I have seen women on construction sites along the roads or as truck drivers, I have seen them collaborating with men in schools and hospitals, I have seen them leading government research and development agencies, teams related to innovation and infrastructure and of course also leading plantations and washing stations.
Here is an example: Agnes from the Nova coffee processing center, part of the Women in coffee project and active in the development of her community.
In fact, entire villages populated by the workers of the plantations and cooperatives develop around them.
For this reason, Agnes has built houses, wells and hospitals, as well as a free nursery where all her employees and others can leave their children between 2 and 6 years old during the working day.
It also organizes evenings and meetings to educate people on the healthy growth of their children, gender equality and the importance of studying before working!
Here are some photos:




6. Coffee drupes release an intense and delicious aroma during drying
I wish I could take you all with me to a plantation to let you smell the coffee fruits.
We are starting to perceive it in new ways: no longer as a dark and bitter drink, but as something born of nature, a very sweet and lively fruit!

7. Those who work in coffee do it with passion
For this last point I report the words of Toussaint, one of our training companions, as well as owner of the washing station Coocamu:
“It is a real privilege to be surrounded by people who truly understand and appreciate the beauty of coffee.
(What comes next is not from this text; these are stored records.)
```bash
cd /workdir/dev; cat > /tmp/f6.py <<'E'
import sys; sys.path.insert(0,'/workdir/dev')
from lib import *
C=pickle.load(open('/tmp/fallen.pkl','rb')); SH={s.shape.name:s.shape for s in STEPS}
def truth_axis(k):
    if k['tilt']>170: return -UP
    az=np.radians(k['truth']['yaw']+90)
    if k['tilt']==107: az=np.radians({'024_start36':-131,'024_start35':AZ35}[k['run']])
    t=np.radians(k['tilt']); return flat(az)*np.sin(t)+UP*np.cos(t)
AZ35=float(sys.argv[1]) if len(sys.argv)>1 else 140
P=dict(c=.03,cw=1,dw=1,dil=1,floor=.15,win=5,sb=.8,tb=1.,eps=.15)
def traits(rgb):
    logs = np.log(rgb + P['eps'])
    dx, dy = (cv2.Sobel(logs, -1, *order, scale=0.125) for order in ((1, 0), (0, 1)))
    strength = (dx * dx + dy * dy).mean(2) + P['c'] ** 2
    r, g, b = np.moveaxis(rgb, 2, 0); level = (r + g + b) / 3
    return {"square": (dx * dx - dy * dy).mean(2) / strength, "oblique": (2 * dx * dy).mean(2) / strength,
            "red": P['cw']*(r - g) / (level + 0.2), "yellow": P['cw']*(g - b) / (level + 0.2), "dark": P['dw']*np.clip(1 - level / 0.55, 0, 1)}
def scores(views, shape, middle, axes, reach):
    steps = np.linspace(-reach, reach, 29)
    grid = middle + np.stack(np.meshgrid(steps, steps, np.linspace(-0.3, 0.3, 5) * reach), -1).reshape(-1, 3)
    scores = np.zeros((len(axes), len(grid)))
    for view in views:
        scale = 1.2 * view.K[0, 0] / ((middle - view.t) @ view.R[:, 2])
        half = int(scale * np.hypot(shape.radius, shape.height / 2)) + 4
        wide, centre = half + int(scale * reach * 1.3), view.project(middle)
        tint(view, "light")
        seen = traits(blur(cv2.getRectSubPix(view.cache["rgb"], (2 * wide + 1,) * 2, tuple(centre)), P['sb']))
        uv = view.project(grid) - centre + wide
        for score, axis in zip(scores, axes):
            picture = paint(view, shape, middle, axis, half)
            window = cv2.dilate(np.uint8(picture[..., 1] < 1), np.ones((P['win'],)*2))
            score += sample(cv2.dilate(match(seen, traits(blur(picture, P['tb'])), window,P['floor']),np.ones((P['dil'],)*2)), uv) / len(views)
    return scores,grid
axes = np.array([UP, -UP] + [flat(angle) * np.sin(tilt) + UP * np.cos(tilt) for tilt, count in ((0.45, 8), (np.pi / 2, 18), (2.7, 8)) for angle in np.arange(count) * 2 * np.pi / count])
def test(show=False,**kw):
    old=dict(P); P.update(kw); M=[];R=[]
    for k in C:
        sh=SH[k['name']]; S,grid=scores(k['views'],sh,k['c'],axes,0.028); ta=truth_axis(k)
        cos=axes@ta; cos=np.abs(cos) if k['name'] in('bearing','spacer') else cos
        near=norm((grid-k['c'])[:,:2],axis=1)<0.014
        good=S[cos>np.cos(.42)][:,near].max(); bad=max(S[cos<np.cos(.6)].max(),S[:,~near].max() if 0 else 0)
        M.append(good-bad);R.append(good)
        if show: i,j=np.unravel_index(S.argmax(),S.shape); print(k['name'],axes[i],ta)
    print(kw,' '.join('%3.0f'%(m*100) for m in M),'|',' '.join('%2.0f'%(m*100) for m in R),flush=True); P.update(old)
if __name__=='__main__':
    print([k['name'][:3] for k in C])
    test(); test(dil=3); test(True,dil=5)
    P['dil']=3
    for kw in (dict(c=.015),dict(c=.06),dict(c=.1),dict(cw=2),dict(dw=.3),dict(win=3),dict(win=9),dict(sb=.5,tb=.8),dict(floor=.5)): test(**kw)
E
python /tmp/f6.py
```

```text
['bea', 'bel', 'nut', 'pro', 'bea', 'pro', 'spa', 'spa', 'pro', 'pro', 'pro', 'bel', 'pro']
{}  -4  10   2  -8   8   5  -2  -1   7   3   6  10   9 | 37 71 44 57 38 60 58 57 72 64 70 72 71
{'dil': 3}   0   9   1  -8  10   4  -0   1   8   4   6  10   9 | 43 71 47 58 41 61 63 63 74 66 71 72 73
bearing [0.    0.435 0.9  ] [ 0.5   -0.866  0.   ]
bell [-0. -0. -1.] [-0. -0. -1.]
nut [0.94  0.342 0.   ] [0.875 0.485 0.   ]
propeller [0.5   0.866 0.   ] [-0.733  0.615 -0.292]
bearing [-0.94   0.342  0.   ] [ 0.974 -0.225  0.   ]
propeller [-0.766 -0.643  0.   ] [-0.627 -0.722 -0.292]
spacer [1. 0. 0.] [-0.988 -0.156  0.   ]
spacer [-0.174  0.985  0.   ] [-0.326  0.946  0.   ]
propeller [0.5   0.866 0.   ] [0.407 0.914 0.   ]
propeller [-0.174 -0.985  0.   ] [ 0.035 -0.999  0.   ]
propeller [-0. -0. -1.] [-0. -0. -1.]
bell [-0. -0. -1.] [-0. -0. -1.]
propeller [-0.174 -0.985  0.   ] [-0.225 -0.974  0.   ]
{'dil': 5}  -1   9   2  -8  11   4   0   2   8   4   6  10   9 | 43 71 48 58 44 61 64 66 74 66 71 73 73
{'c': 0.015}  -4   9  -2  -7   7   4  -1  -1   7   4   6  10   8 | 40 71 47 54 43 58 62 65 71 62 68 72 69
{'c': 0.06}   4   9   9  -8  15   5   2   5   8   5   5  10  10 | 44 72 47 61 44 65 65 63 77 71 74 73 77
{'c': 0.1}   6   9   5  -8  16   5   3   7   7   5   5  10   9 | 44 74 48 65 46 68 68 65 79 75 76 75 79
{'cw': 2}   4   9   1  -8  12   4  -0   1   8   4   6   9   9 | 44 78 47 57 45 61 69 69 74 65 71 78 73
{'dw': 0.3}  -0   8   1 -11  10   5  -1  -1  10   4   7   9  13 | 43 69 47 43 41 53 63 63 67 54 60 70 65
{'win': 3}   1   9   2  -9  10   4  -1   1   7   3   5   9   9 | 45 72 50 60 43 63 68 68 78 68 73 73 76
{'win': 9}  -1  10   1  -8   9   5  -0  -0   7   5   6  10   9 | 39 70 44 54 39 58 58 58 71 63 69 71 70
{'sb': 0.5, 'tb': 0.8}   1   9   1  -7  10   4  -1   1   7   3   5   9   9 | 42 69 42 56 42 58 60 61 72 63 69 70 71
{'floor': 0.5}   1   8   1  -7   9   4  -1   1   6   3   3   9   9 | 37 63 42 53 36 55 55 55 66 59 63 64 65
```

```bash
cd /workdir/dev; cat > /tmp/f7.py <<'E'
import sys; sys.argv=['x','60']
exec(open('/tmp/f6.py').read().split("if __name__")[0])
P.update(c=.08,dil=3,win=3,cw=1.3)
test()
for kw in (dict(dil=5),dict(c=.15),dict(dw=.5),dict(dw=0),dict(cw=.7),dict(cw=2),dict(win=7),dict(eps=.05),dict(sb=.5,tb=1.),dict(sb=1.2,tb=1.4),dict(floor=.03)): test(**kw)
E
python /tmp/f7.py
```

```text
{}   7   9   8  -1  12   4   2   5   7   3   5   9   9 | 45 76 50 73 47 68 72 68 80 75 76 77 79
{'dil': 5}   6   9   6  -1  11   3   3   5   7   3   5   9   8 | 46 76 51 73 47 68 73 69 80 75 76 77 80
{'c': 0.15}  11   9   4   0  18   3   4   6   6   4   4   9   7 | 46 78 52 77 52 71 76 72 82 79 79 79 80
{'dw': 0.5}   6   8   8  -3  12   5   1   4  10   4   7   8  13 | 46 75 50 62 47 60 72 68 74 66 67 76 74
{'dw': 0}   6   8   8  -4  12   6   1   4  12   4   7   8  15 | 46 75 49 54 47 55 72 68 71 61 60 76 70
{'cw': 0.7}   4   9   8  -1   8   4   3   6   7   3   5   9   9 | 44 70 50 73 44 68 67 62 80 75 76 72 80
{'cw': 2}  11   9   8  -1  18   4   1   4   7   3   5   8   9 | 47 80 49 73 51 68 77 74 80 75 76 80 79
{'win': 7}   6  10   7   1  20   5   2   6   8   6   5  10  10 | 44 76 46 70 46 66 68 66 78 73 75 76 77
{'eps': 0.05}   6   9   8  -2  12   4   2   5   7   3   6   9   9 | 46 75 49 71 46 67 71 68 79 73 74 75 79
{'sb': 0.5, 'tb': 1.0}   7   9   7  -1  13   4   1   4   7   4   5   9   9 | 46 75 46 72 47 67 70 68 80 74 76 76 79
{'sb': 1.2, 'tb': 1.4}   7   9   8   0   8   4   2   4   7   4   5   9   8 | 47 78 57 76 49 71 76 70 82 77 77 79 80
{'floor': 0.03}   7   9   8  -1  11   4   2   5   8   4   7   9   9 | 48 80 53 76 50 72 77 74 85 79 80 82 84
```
On the fifth day we had the wonderful experience of exploring together the processing of coffee. Alberto, Martina and Francesco made us discover three different methods: washed, honey and natural. It is incredible how coffee creates relationships and unites us all over the world!”
It is true!
When you work coffee this way, passion and love are tangible. We immediately find the thing that unites us all, the common language and the desire to communicate it, because at the base of coffee there are precisely human relationships and sharing.





Thank you all for this amazing experience!